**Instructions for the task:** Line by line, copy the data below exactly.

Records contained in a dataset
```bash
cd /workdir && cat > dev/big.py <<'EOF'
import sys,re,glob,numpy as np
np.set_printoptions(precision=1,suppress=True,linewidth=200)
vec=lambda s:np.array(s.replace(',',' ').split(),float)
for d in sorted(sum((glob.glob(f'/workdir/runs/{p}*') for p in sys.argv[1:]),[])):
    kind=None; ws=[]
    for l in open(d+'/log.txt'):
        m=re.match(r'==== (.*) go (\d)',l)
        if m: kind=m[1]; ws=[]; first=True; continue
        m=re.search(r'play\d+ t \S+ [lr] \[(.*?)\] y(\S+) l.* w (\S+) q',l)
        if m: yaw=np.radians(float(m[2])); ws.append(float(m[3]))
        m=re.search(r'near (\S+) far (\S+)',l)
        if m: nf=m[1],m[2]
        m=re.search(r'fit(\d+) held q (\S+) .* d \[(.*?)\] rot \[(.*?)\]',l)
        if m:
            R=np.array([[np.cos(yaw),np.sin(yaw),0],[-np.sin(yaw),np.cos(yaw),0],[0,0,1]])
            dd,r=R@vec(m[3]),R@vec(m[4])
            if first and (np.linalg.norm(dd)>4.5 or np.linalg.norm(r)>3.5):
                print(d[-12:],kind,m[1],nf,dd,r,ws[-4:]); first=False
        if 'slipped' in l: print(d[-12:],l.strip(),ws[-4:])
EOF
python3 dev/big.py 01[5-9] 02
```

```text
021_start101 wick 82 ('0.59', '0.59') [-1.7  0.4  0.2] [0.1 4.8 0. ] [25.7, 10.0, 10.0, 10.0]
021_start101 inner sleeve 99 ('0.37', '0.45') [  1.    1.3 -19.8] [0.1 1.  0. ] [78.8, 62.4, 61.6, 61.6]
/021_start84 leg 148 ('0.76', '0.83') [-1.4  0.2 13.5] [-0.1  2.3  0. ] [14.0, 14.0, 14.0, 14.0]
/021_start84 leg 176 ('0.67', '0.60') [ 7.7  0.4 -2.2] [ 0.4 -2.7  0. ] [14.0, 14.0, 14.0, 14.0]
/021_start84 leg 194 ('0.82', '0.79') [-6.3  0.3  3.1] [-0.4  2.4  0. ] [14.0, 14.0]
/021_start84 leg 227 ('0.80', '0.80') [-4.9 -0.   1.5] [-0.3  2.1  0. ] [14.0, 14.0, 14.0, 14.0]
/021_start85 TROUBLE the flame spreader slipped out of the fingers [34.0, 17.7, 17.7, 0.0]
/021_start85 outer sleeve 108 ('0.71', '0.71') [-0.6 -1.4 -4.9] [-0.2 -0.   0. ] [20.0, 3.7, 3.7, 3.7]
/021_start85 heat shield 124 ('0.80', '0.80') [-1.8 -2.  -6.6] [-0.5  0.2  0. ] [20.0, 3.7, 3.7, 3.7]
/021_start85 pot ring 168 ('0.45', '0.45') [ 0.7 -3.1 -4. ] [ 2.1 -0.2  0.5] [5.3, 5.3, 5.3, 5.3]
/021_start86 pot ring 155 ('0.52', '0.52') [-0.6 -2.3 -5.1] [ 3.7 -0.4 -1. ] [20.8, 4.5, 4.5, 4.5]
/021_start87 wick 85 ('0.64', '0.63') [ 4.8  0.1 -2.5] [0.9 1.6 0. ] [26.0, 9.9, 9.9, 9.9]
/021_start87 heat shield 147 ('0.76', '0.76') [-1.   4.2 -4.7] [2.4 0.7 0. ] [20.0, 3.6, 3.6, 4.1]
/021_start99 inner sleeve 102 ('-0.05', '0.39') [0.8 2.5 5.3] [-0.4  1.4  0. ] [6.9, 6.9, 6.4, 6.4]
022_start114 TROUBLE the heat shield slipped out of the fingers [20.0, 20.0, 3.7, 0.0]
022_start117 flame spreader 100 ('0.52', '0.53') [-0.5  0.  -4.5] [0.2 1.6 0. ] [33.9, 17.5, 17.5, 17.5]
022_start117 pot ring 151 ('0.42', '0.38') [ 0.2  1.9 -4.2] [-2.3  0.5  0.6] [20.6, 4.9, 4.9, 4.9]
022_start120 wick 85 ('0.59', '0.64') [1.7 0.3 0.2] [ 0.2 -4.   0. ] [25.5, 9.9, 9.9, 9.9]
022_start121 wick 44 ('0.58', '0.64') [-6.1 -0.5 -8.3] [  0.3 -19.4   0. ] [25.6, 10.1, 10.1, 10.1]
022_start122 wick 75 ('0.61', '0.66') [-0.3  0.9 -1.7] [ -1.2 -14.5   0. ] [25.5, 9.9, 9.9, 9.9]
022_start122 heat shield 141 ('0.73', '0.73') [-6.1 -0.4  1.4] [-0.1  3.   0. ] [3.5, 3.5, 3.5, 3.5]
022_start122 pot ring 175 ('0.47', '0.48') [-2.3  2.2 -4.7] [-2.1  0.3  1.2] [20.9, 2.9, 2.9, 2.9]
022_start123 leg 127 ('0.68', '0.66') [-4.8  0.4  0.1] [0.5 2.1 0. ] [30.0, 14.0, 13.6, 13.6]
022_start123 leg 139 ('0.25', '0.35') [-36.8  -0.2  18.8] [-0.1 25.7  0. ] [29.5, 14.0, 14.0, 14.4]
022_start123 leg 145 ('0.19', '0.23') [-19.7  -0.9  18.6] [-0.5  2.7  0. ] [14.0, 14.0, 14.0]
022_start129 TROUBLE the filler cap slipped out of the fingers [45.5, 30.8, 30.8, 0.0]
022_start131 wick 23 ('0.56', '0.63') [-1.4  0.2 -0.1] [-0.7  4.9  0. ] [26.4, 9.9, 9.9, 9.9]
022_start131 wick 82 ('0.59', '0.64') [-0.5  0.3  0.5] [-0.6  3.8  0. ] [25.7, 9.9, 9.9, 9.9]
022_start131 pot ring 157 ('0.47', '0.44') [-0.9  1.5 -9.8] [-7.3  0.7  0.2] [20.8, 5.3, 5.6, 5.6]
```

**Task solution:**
```bash
cd /workdir && cat > dev/big.py <<'EOF'
import sys,re,glob,numpy as np
np.set_printoptions(precision=1,suppress=True,linewidth=200)
vec=lambda s:np.array(s.replace(',',' ').split(),float)
for d in sorted(sum((glob.glob(f'/workdir/runs/{p}*') for p in sys.argv[1:]),[])):
    kind=None; ws=[]
    for l in open(d+'/log.txt'):
        m=re.match(r'==== (.*) go (\d)',l)
        if m: kind=m[1]; ws=[]; first=True; continue
        m=re.search(r'play\d+ t \S+ [lr] \[(.*?)\] y(\S+) l.* w (\S+) q',l)
        if m: yaw=np.radians(float(m[2])); ws.append(float(m[3]))
        m=re.search(r'near (\S+) far (\S+)',l)
        if m: nf=m[1],m[2]
        m=re.search(r'fit(\d+) held q (\S+) .* d \[(.*?)\] rot \[(.*?)\]',l)
        if m:
            R=np.array([[np.cos(yaw),np.sin(yaw),0],[-np.sin(yaw),np.cos(yaw),0],[0,0,1]])
            dd,r=R@vec(m[3]),R@vec(m[4])
            if first and (np.linalg.norm(dd)>4.5 or np.linalg.norm(r)>3.5):
                print(d[-12:],kind,m[1],nf,dd,r,ws[-4:]); first=False
        if 'slipped' in l: print(d[-12:],l.strip(),ws[-4:])
EOF
python3 dev/big.py 01[5-9] 02
```

```text
021_start101 wick 82 ('0.59', '0.59') [-1.7  0.4  0.2] [0.1 4.8 0. ] [25.7, 10.0, 10.0, 10.0]
021_start101 inner sleeve 99 ('0.37', '0.45') [  1.    1.3 -19.8] [0.1 1.  0. ] [78.8, 62.4, 61.6, 61.6]
/021_start84 leg 148 ('0.76', '0.83') [-1.4  0.2 13.5] [-0.1  2.3  0. ] [14.0, 14.0, 14.0, 14.0]
/021_start84 leg 176 ('0.67', '0.60') [ 7.7  0.4 -2.2] [ 0.4 -2.7  0. ] [14.0, 14.0, 14.0, 14.0]
/021_start84 leg 194 ('0.82', '0.79') [-6.3  0.3  3.1] [-0.4  2.4  0. ] [14.0, 14.0]
/021_start84 leg 227 ('0.80', '0.80') [-4.9 -0.   1.5] [-0.3  2.1  0. ] [14.0, 14.0, 14.0, 14.0]
/021_start85 TROUBLE the flame spreader slipped out of the fingers [34.0, 17.7, 17.7, 0.0]
/021_start85 outer sleeve 108 ('0.71', '0.71') [-0.6 -1.4 -4.9] [-0.2 -0.   0. ] [20.0, 3.7, 3.7, 3.7]
/021_start85 heat shield 124 ('0.80', '0.80') [-1.8 -2.  -6.6] [-0.5  0.2  0. ] [20.0, 3.7, 3.7, 3.7]
/021_start85 pot ring 168 ('0.45', '0.45') [ 0.7 -3.1 -4. ] [ 2.1 -0.2  0.5] [5.3, 5.3, 5.3, 5.3]
/021_start86 pot ring 155 ('0.52', '0.52') [-0.6 -2.3 -5.1] [ 3.7 -0.4 -1. ] [20.8, 4.5, 4.5, 4.5]
/021_start87 wick 85 ('0.64', '0.63') [ 4.8  0.1 -2.5] [0.9 1.6 0. ] [26.0, 9.9, 9.9, 9.9]
/021_start87 heat shield 147 ('0.76', '0.76') [-1.   4.2 -4.7] [2.4 0.7 0. ] [20.0, 3.6, 3.6, 4.1]
/021_start99 inner sleeve 102 ('-0.05', '0.39') [0.8 2.5 5.3] [-0.4  1.4  0. ] [6.9, 6.9, 6.4, 6.4]
022_start114 TROUBLE the heat shield slipped out of the fingers [20.0, 20.0, 3.7, 0.0]
022_start117 flame spreader 100 ('0.52', '0.53') [-0.5  0.  -4.5] [0.2 1.6 0. ] [33.9, 17.5, 17.5, 17.5]
022_start117 pot ring 151 ('0.42', '0.38') [ 0.2  1.9 -4.2] [-2.3  0.5  0.6] [20.6, 4.9, 4.9, 4.9]
022_start120 wick 85 ('0.59', '0.64') [1.7 0.3 0.2] [ 0.2 -4.   0. ] [25.5, 9.9, 9.9, 9.9]
022_start121 wick 44 ('0.58', '0.64') [-6.1 -0.5 -8.3] [  0.3 -19.4   0. ] [25.6, 10.1, 10.1, 10.1]
022_start122 wick 75 ('0.61', '0.66') [-0.3  0.9 -1.7] [ -1.2 -14.5   0. ] [25.5, 9.9, 9.9, 9.9]
022_start122 heat shield 141 ('0.73', '0.73') [-6.1 -0.4  1.4] [-0.1  3.   0. ] [3.5, 3.5, 3.5, 3.5]
022_start122 pot ring 175 ('0.47', '0.48') [-2.3  2.2 -4.7] [-2.1  0.3  1.2] [20.9, 2.9, 2.9, 2.9]
022_start123 leg 127 ('0.68', '0.66') [-4.8  0.4  0.1] [0.5 2.1 0. ] [30.0, 14.0, 13.6, 13.6]
022_start123 leg 139 ('0.25', '0.35') [-36.8  -0.2  18.8] [-0.1 25.7  0. ] [29.5, 14.0, 14.0, 14.4]
022_start123 leg 145 ('0.19', '0.23') [-19.7  -0.9  18.6] [-0.5  2.7  0. ] [14.0, 14.0, 14.0]
022_start129 TROUBLE the filler cap slipped out of the fingers [45.5, 30.8, 30.8, 0.0]
022_start131 wick 23 ('0.56', '0.63') [-1.4  0.2 -0.1] [-0.7  4.9  0. ] [26.4, 9.9, 9.9, 9.9]
022_start131 wick 82 ('0.59', '0.64') [-0.5  0.3  0.5] [-0.6  3.8  0. ] [25.7, 9.9, 9.9, 9.9]
022_start131 pot ring 157 ('0.47', '0.44') [-0.9  1.5 -9.8] [-7.3  0.7  0.2] [20.8, 5.3, 5.6, 5.6]
```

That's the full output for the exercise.